In Italia le critiche sul Meccanismo europeo di stabilità (Mes) e sulla proposta di riforma dell’architettura istituzionale del suo trattato fioccano da ogni parte. Sono arrivate alle prime pagine dei giornali quelle di Matteo Salvini che, a detta del premier Giuseppe Conte, ha partecipato ai tempi dell’esecutivo gialloverde a tavoli tematici sulla riforma del “fondo salva-Stati”. Ben più interessanti, invece, quelle di esponenti del mondo economico e giornalistico di più diversa formazione.

Paolo Savona, presidente della Consob, ha affondato in maniera netta, e critiche esplicite sono arrivate da Banca d’Italia per voce del governatore Ignazio Visco. L’economista marxista Vladimiro Giacchè ha, in audizione alla Camera, smontato la riforma del Mes, ma lo stesso ha fatto l’ex capoeconomista di Confindustria Giampaolo Galli, membro dell’Osservatorio sui conti pubblici di Carlo Cottarelli.

La critica più feroce è però arrivata dal condirettore di Milano Finanza ed ex alto funzionario dell’Antitrust Roberto Sommella che in un editoriale sul suo quotidiano ha preso una posizione decisa: sotto accusa in particolare i nuovi meccanismi di controllo con cui il fondo salva-Stati interverrebbe per verificare la compliance tra i parametri di debito e finanze pubbliche di un Paese e le possibilità di interventi preventivi a sostegno del rafforzamento degli stessi.

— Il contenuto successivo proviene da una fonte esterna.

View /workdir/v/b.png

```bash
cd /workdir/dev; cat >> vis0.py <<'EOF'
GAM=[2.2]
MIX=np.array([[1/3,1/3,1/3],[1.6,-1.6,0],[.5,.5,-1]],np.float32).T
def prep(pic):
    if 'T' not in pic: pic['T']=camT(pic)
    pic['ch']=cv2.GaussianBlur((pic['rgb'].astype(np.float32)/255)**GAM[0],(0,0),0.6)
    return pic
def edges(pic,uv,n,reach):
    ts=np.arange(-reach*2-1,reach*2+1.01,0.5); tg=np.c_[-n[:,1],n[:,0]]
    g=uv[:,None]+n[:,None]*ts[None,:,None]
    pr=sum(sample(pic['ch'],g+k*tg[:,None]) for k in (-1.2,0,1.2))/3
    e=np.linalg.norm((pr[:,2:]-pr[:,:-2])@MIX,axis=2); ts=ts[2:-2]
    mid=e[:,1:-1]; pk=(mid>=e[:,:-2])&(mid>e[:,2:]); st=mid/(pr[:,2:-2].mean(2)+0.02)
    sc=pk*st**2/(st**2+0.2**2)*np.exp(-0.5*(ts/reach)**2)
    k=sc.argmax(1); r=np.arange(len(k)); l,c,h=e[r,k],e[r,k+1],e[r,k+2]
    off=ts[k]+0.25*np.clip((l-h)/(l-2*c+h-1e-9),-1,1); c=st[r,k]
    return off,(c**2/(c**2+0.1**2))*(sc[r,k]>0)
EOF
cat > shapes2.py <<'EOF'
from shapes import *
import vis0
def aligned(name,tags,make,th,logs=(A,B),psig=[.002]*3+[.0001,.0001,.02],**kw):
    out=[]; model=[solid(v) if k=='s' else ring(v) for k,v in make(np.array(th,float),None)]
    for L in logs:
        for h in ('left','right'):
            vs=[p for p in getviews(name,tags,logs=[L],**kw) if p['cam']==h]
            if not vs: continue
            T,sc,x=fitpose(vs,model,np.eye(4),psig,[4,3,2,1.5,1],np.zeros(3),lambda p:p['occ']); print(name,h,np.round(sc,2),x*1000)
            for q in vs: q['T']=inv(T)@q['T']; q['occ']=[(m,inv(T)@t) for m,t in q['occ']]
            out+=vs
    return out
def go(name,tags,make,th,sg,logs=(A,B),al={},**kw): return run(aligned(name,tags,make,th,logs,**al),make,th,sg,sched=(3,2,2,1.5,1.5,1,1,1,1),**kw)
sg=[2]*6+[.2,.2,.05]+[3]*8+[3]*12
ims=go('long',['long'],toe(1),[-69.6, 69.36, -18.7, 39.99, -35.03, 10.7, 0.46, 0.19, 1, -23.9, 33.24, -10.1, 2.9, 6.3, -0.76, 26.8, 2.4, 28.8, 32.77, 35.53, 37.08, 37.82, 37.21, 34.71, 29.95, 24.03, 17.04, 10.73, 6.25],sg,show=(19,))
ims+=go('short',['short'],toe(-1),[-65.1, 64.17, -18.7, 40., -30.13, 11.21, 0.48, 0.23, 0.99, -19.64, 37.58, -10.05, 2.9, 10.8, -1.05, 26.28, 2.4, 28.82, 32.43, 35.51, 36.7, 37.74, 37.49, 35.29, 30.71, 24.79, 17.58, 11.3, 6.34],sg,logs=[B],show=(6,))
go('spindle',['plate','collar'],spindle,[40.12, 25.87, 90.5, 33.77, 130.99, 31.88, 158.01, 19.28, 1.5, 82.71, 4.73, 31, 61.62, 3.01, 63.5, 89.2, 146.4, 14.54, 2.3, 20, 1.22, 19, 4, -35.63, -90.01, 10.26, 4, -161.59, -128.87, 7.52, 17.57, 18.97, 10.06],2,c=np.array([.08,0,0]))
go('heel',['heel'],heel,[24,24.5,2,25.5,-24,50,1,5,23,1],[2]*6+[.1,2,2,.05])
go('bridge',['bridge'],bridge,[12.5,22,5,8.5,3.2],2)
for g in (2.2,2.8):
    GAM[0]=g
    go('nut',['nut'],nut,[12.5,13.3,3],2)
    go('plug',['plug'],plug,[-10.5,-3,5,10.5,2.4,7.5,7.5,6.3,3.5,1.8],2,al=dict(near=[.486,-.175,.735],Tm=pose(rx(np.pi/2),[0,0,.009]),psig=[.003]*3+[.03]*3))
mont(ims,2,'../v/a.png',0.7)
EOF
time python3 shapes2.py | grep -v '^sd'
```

“Gli strumenti messi a disposizione dalla nuova troika formata dal board dell’Esm, dalla Commissione Ue e dalla Bce, rischiano infatti di avere condizioni così stringenti da rendere il meccanismo inefficace”, fa notare Sommella nel suo editoriale. “I criteri per accedere alla linea di credito precauzionale condizionata potrebbero addirittura lasciare fuori proprio gli Stati che ne avrebbero maggior bisogno. Come offrire le medicine a chi è sano e negarle invece a chi sta per morire”. Nei giorni in cui la Grecia celebra l’apoteosi della macelleria sociale e dell’austerità, che ha portato il surplus di bilancio al 3,5% mentre servizi e sanità sono allo sfascio, un paragone calzante.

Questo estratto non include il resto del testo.